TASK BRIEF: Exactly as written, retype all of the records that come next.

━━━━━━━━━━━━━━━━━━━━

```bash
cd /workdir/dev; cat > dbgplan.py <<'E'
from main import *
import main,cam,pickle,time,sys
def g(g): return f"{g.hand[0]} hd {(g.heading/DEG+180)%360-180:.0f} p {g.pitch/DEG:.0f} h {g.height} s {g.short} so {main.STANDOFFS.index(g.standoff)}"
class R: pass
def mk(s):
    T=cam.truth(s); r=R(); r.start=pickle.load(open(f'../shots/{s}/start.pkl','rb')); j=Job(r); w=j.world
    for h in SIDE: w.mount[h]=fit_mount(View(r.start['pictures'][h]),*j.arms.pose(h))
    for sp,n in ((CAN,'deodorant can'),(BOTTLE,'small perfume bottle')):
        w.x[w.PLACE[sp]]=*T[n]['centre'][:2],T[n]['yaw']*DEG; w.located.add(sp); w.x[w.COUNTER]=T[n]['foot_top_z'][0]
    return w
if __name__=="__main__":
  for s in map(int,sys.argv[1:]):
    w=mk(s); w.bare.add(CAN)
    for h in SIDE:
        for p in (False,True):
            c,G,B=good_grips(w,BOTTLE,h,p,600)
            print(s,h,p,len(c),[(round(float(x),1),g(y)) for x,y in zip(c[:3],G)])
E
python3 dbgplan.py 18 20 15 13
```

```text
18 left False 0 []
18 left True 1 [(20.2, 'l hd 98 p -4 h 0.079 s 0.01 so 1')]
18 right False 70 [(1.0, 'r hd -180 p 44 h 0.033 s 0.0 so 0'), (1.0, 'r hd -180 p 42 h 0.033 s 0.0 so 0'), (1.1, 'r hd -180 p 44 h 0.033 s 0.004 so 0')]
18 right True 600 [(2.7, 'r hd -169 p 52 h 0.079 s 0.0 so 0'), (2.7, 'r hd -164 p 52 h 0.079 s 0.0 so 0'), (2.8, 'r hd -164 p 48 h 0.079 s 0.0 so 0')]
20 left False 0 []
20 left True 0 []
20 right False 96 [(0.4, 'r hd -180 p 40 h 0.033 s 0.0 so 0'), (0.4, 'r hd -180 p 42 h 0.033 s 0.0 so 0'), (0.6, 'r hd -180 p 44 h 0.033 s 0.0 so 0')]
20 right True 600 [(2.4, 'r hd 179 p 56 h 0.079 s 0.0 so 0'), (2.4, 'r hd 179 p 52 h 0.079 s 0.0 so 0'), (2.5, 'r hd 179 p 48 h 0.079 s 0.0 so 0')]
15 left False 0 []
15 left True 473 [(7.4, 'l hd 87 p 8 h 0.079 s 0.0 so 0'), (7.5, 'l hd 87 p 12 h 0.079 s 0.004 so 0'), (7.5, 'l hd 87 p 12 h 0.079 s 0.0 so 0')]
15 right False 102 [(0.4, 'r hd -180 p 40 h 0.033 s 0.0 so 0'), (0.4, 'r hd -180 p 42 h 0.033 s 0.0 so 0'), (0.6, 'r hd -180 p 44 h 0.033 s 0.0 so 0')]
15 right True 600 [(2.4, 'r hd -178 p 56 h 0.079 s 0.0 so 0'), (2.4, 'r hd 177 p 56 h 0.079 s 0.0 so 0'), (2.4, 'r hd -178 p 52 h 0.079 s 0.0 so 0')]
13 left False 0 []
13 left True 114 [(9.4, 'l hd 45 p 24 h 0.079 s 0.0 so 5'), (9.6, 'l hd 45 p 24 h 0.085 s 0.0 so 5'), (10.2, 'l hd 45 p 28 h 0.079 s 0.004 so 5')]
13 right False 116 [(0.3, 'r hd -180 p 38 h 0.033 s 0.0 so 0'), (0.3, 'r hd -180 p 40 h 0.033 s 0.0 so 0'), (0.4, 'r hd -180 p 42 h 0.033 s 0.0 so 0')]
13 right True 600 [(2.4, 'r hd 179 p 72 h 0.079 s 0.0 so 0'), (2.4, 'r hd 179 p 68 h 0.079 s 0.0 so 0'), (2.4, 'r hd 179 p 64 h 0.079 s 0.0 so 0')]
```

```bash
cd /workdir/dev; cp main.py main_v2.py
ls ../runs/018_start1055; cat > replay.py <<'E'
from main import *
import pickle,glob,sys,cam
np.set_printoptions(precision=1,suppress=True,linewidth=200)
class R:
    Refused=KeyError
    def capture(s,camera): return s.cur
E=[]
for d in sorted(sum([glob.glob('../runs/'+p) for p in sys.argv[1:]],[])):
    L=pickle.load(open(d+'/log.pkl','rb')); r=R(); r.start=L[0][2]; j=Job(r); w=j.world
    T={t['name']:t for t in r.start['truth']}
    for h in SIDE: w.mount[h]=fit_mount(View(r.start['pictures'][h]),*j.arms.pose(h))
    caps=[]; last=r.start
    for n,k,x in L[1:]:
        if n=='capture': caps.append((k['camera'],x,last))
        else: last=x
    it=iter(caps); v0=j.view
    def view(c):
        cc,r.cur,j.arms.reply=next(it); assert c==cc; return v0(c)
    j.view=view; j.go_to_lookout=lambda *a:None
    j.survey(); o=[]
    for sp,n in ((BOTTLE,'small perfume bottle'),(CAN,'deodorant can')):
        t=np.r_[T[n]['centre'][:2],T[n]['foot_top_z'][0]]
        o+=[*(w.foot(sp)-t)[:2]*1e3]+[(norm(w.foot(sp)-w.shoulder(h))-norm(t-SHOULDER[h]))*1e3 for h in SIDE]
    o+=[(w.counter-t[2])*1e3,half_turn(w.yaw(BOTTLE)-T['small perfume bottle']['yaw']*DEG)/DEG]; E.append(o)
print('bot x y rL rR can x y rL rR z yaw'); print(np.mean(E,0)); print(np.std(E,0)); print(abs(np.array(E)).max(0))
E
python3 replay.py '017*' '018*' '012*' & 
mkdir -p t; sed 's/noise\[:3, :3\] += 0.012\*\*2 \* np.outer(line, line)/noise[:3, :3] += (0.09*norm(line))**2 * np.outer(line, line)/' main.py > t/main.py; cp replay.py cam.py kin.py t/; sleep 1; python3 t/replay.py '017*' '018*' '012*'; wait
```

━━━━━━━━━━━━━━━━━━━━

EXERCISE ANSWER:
```bash
cd /workdir/dev; cat > dbgplan.py <<'E'
from main import *
import main,cam,pickle,time,sys
def g(g): return f"{g.hand[0]} hd {(g.heading/DEG+180)%360-180:.0f} p {g.pitch/DEG:.0f} h {g.height} s {g.short} so {main.STANDOFFS.index(g.standoff)}"
class R: pass
def mk(s):
    T=cam.truth(s); r=R(); r.start=pickle.load(open(f'../shots/{s}/start.pkl','rb')); j=Job(r); w=j.world
    for h in SIDE: w.mount[h]=fit_mount(View(r.start['pictures'][h]),*j.arms.pose(h))
    for sp,n in ((CAN,'deodorant can'),(BOTTLE,'small perfume bottle')):
        w.x[w.PLACE[sp]]=*T[n]['centre'][:2],T[n]['yaw']*DEG; w.located.add(sp); w.x[w.COUNTER]=T[n]['foot_top_z'][0]
    return w
if __name__=="__main__":
  for s in map(int,sys.argv[1:]):
    w=mk(s); w.bare.add(CAN)
    for h in SIDE:
        for p in (False,True):
            c,G,B=good_grips(w,BOTTLE,h,p,600)
            print(s,h,p,len(c),[(round(float(x),1),g(y)) for x,y in zip(c[:3],G)])
E
python3 dbgplan.py 18 20 15 13
```

```text
18 left False 0 []
18 left True 1 [(20.2, 'l hd 98 p -4 h 0.079 s 0.01 so 1')]
18 right False 70 [(1.0, 'r hd -180 p 44 h 0.033 s 0.0 so 0'), (1.0, 'r hd -180 p 42 h 0.033 s 0.0 so 0'), (1.1, 'r hd -180 p 44 h 0.033 s 0.004 so 0')]
18 right True 600 [(2.7, 'r hd -169 p 52 h 0.079 s 0.0 so 0'), (2.7, 'r hd -164 p 52 h 0.079 s 0.0 so 0'), (2.8, 'r hd -164 p 48 h 0.079 s 0.0 so 0')]
20 left False 0 []
20 left True 0 []
20 right False 96 [(0.4, 'r hd -180 p 40 h 0.033 s 0.0 so 0'), (0.4, 'r hd -180 p 42 h 0.033 s 0.0 so 0'), (0.6, 'r hd -180 p 44 h 0.033 s 0.0 so 0')]
20 right True 600 [(2.4, 'r hd 179 p 56 h 0.079 s 0.0 so 0'), (2.4, 'r hd 179 p 52 h 0.079 s 0.0 so 0'), (2.5, 'r hd 179 p 48 h 0.079 s 0.0 so 0')]
15 left False 0 []
15 left True 473 [(7.4, 'l hd 87 p 8 h 0.079 s 0.0 so 0'), (7.5, 'l hd 87 p 12 h 0.079 s 0.004 so 0'), (7.5, 'l hd 87 p 12 h 0.079 s 0.0 so 0')]
15 right False 102 [(0.4, 'r hd -180 p 40 h 0.033 s 0.0 so 0'), (0.4, 'r hd -180 p 42 h 0.033 s 0.0 so 0'), (0.6, 'r hd -180 p 44 h 0.033 s 0.0 so 0')]
15 right True 600 [(2.4, 'r hd -178 p 56 h 0.079 s 0.0 so 0'), (2.4, 'r hd 177 p 56 h 0.079 s 0.0 so 0'), (2.4, 'r hd -178 p 52 h 0.079 s 0.0 so 0')]
13 left False 0 []
13 left True 114 [(9.4, 'l hd 45 p 24 h 0.079 s 0.0 so 5'), (9.6, 'l hd 45 p 24 h 0.085 s 0.0 so 5'), (10.2, 'l hd 45 p 28 h 0.079 s 0.004 so 5')]
13 right False 116 [(0.3, 'r hd -180 p 38 h 0.033 s 0.0 so 0'), (0.3, 'r hd -180 p 40 h 0.033 s 0.0 so 0'), (0.4, 'r hd -180 p 42 h 0.033 s 0.0 so 0')]
13 right True 600 [(2.4, 'r hd 179 p 72 h 0.079 s 0.0 so 0'), (2.4, 'r hd 179 p 68 h 0.079 s 0.0 so 0'), (2.4, 'r hd 179 p 64 h 0.079 s 0.0 so 0')]
```

```bash
cd /workdir/dev; cp main.py main_v2.py
ls ../runs/018_start1055; cat > replay.py <<'E'
from main import *
import pickle,glob,sys,cam
np.set_printoptions(precision=1,suppress=True,linewidth=200)
class R:
    Refused=KeyError
    def capture(s,camera): return s.cur
E=[]
for d in sorted(sum([glob.glob('../runs/'+p) for p in sys.argv[1:]],[])):
    L=pickle.load(open(d+'/log.pkl','rb')); r=R(); r.start=L[0][2]; j=Job(r); w=j.world
    T={t['name']:t for t in r.start['truth']}
    for h in SIDE: w.mount[h]=fit_mount(View(r.start['pictures'][h]),*j.arms.pose(h))
    caps=[]; last=r.start
    for n,k,x in L[1:]:
        if n=='capture': caps.append((k['camera'],x,last))
        else: last=x
    it=iter(caps); v0=j.view
    def view(c):
        cc,r.cur,j.arms.reply=next(it); assert c==cc; return v0(c)
    j.view=view; j.go_to_lookout=lambda *a:None
    j.survey(); o=[]
    for sp,n in ((BOTTLE,'small perfume bottle'),(CAN,'deodorant can')):
        t=np.r_[T[n]['centre'][:2],T[n]['foot_top_z'][0]]
        o+=[*(w.foot(sp)-t)[:2]*1e3]+[(norm(w.foot(sp)-w.shoulder(h))-norm(t-SHOULDER[h]))*1e3 for h in SIDE]
    o+=[(w.counter-t[2])*1e3,half_turn(w.yaw(BOTTLE)-T['small perfume bottle']['yaw']*DEG)/DEG]; E.append(o)
print('bot x y rL rR can x y rL rR z yaw'); print(np.mean(E,0)); print(np.std(E,0)); print(abs(np.array(E)).max(0))
E
python3 replay.py '017*' '018*' '012*' & 
mkdir -p t; sed 's/noise\[:3, :3\] += 0.012\*\*2 \* np.outer(line, line)/noise[:3, :3] += (0.09*norm(line))**2 * np.outer(line, line)/' main.py > t/main.py; cp replay.py cam.py kin.py t/; sleep 1; python3 t/replay.py '017*' '018*' '012*'; wait
```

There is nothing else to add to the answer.